CD REVIEW: Midiboy - Stating the Obvious
By Ben Ohmart - 05/21/2007 - 10:34 AM EDT
This duo from Albany, Oregon has taken on the daunting task of revamping the old prodigal son story and making it relevant to today’s turned out bodies. In the words of Midiboy, ‘You know how it goes: Dude has it all, gives it up to live the fast life, gets burned, comes back.’ It’s the story of Logan who lives the life everyone wants and no one wants to pay for.
Midiboy, as you might guess from the name, is an electronic album, a debut mostly from the mind of Gregg Hart who did all of the music and the highly technical grafting together; with words from Joe Flint. Very good words. Though there are lyrics all the way thru, however, you get a feeling that this is really all instrumental somehow - Depeche Mode meets Pink Floyd with a spot of Edgar Froese rubbed into the really tough stains.
It is an ambitious journey, the first update on the story I’ve heard save for Bethel’s rock opera, Long Journey Home, but the two are utterly different. This is rock that has built itself on the edge of a synthetic world, something very sturdy sounding, yet all glitz and fabricated. Not the music, mind you, but the way the music delves into the story and reinforces the structure subconsciously. The hardness of the beat vs. the manmade sounds and heart and soul that each of us must journey thru. What we take away from it, the extent to which we are corrupted, that is up to our own personal strength.
The cd booklet is written in chapters, each song represented by a journal entry and the lyrics, except for the 3 short instrumentals, 2 of which sandwich the piece. ‘Regeneration’ is the hero returned end tune, clicking with techno rubble, stripping off the glitz and finding the true party soul within. Finding God is irrelevant. Finding the path to peace, that is the goal reached. ‘I have come to the realization that I need something more.’

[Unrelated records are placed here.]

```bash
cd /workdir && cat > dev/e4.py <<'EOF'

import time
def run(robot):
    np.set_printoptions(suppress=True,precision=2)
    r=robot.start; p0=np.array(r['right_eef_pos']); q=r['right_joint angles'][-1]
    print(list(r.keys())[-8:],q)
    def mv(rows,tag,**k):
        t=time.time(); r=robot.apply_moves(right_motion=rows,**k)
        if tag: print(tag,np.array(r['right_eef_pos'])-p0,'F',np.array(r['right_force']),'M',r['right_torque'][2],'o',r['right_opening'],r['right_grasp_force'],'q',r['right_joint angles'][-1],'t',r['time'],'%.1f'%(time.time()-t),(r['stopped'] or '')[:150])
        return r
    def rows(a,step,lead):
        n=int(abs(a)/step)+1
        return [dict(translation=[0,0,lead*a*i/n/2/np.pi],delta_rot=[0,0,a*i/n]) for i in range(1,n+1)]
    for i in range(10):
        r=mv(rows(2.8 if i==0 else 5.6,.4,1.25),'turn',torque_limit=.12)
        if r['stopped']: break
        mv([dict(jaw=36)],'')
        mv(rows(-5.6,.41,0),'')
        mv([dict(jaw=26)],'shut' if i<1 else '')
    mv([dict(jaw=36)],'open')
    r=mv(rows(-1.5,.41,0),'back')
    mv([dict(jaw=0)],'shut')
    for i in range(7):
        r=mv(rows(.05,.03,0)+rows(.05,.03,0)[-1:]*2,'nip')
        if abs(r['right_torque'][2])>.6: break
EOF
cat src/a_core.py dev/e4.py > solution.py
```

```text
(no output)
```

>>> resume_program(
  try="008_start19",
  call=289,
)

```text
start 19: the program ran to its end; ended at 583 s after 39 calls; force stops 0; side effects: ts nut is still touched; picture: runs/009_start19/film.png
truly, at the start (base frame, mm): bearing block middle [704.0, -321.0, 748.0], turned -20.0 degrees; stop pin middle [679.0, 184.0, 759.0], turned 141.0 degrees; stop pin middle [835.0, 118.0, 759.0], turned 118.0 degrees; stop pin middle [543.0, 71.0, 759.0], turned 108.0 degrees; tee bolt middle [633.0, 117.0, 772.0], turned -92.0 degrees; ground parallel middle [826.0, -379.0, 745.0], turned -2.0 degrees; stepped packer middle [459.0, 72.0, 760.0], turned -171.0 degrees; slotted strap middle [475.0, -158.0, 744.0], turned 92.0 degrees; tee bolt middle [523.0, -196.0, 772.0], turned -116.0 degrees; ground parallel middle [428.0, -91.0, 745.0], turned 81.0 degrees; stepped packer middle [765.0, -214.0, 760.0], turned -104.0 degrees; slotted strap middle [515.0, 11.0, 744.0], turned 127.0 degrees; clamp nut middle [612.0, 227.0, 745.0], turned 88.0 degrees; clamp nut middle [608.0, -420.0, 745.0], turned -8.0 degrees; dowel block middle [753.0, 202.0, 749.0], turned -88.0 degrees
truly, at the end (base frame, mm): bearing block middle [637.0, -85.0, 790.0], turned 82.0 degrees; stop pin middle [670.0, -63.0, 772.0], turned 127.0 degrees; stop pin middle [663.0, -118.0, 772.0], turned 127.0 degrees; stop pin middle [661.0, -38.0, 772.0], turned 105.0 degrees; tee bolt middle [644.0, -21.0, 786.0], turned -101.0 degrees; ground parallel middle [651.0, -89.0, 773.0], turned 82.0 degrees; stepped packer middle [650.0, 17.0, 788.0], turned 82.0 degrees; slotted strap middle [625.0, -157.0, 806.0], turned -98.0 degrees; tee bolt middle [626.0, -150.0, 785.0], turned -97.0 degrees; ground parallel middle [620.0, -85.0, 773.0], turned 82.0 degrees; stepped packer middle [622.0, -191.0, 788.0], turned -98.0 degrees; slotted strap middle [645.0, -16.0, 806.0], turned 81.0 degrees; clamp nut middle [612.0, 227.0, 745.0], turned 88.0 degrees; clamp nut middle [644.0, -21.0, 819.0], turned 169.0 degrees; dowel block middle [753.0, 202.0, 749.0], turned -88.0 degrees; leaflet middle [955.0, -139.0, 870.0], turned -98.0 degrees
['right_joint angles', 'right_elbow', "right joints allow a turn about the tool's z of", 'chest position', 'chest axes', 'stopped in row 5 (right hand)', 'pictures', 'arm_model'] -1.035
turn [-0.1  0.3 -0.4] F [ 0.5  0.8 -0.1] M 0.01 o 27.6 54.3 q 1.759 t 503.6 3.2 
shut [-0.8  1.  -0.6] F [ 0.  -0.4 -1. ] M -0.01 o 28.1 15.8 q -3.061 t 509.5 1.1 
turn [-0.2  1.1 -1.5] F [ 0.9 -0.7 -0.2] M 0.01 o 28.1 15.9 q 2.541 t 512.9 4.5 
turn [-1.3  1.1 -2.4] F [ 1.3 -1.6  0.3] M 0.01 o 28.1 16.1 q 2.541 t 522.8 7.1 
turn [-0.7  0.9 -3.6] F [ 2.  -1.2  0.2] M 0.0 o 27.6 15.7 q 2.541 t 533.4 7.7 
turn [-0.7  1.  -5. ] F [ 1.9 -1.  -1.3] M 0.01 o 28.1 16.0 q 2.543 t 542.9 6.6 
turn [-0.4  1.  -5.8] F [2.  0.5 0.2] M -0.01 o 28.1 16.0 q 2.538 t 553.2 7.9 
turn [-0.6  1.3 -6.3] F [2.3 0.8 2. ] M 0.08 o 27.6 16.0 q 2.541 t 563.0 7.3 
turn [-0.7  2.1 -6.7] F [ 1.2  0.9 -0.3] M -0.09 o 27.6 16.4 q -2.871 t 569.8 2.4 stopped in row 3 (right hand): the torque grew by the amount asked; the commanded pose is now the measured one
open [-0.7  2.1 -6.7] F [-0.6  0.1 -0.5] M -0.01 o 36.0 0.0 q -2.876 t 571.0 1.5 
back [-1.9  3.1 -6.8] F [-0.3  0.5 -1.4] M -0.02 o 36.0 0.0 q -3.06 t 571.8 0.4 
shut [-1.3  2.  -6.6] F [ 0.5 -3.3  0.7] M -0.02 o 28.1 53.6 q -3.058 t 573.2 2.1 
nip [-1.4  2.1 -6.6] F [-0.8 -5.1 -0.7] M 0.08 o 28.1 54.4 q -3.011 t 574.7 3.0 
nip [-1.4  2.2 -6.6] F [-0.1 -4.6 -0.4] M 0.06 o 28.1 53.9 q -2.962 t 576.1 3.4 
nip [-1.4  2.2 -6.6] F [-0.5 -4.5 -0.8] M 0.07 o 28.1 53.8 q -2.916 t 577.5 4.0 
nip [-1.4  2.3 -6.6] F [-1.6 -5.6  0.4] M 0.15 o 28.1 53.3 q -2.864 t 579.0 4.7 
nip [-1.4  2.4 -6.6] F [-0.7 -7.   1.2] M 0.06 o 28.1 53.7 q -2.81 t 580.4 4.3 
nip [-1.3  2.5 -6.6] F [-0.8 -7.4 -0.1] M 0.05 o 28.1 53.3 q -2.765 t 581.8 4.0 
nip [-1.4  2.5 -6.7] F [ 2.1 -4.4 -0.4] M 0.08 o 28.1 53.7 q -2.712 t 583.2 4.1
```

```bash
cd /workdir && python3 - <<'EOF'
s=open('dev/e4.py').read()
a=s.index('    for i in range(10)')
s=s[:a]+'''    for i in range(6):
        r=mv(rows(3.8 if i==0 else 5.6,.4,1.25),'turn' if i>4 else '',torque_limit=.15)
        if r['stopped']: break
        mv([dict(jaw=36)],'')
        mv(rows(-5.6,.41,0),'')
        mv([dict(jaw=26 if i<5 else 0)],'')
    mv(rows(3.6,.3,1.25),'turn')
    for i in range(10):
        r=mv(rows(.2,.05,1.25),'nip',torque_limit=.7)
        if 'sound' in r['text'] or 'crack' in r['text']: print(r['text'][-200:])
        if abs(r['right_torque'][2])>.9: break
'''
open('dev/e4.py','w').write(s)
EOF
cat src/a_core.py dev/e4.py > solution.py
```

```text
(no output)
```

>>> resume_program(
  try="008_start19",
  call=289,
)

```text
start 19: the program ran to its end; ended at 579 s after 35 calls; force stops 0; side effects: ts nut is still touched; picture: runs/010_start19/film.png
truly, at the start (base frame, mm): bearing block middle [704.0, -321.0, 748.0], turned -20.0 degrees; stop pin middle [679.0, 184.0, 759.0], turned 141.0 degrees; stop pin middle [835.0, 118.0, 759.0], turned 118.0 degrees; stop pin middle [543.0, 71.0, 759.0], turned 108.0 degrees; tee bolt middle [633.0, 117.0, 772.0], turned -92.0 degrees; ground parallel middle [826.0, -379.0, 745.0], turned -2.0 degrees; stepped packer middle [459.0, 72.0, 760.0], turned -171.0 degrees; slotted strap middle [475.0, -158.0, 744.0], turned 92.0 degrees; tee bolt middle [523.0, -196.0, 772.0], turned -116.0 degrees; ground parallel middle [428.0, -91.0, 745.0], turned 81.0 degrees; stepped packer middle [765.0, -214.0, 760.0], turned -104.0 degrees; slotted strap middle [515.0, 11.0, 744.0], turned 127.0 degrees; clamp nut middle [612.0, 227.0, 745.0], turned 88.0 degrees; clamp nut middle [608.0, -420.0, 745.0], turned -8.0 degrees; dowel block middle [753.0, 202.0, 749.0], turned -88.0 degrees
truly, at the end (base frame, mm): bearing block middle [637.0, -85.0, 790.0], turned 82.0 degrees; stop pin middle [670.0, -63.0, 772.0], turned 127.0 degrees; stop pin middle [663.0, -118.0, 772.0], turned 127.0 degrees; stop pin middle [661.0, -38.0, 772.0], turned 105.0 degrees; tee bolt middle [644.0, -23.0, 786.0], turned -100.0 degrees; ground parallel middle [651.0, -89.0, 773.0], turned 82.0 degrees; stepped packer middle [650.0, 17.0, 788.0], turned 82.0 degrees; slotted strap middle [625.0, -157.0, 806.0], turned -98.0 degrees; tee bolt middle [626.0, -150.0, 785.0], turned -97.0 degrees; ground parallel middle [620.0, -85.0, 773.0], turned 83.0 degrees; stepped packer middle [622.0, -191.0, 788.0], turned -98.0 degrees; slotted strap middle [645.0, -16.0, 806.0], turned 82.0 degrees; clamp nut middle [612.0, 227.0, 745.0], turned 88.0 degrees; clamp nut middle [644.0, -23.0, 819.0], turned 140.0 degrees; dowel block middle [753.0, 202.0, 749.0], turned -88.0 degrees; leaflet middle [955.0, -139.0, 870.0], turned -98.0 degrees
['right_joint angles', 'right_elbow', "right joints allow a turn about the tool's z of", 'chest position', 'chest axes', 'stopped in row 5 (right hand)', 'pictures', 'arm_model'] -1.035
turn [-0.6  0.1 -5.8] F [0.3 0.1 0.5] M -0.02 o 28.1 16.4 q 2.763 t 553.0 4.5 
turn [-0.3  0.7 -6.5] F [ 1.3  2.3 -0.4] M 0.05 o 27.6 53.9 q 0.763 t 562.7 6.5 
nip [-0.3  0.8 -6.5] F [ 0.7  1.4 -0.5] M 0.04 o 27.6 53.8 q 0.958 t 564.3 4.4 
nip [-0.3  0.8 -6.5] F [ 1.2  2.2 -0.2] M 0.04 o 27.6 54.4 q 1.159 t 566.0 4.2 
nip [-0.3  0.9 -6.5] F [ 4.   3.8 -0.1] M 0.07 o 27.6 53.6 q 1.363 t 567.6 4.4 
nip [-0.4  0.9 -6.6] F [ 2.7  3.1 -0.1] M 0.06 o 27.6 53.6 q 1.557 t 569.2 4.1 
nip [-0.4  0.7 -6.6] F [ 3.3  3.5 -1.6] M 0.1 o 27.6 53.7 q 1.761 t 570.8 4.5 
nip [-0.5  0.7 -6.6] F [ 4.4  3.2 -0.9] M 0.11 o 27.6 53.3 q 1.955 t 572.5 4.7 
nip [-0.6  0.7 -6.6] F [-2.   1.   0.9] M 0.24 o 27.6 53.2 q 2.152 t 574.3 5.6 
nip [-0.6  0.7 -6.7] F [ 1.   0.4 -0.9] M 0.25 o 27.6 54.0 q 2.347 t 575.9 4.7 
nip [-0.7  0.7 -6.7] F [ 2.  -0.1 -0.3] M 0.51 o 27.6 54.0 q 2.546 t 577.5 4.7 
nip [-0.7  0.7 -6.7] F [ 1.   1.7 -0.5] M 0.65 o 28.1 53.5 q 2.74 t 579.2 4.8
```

For a debut work and the few amount of hands working on it, this is masterful stuff. Gregg should certainly be proud of himself for launching such a work in the fold first time out. Perhaps there are too many words for the electronica crowd, but this is a story first, a genre second. It works, both dramatically, and as a school for thought. Oh yeah, and you can dance your girl to it big time.